Des millions de personnes dans le monde sont aujourd'hui protégées de maladies comme la fièvre jaune, dorment sous des moustiquaires pour se prémunir du paludisme et prennent des médicaments contre le SIDA. Malgré tout, il est difficile d'évaluer les effets des coûteux programmes de santé dirigés par l'ONU et ses partenaires, qui dans certains cas peuvent même se révéler contreproductifs, selon les nouvelles études.
Essayer de montrer que des campagnes de santé ont effectivement permis de sauver des vies est "un dilemme scientifique très difficile", affirme Tim Evans, de l'Organisation mondiale de la santé (OMS), qui a contribué à l'un des deux rapports.

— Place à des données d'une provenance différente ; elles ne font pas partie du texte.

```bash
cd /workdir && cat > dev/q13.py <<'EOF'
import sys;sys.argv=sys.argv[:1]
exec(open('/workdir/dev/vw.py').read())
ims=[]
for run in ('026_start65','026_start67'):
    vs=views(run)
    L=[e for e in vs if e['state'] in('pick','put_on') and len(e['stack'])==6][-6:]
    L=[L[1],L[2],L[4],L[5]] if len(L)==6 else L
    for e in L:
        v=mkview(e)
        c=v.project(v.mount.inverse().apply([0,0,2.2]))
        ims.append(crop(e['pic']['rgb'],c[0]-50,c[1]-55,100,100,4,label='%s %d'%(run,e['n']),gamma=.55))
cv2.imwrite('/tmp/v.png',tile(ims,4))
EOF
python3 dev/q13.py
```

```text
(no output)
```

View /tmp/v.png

Dans l'une des études, les chercheurs de l'OMS ont examiné l'impact de plusieurs initiatives de santé au cours des 20 dernières années. Ils ont constaté certains progrès, comme un diagnostic accru des cas de tuberculose et des taux de vaccination plus élevés. Mais ils ont également conclu que certains programmes de l'ONU étaient néfastes pour les systèmes de santé en Afrique en perturbant les services sanitaires de base locaux et en conduisant certains pays à réduire leurs dépenses de santé.
Dans l'autre étude, Chris Murray, de l'université de Washington, et ses collègues ont étudié l'évolution des dépenses consacrées à la santé publique dans les pays pauvres au cours des deux dernières décennies: elles sont passées de 5,6 milliards de dollars en 1990 à 21,8 milliards en 2007. Une grande partie de cet argent provient des budgets publics des pays occidentaux.
Les chercheurs ont découvert que les dons n'allaient pas forcément en priorité aux pays qui ont les plus gros besoins. L'Ethiopie et l'Ouganda ont ainsi reçu plus d'argent que le Nigeria, le Pakistan et le Bangladesh alors que la situation sanitaire dans ces trois pays est plus mauvaise.
Les experts estiment que, dans certains cas, l'ONU a soutenu des systèmes de santé défaillants. "Si vous avez des Etats corrompus, aucune aide au développement ne sera suffisante pour y remédier", affirme Elizabeth Pisani, une spécialiste du SIDA et ex-employée de l'ONU.
L'équipe de M. Murray a également découvert qu'au moins 23 cents allaient au SIDA pour chaque dollar versé au profit des pays pauvres. Et ce alors que le SIDA est la cause de moins de 4% des décès dans le monde.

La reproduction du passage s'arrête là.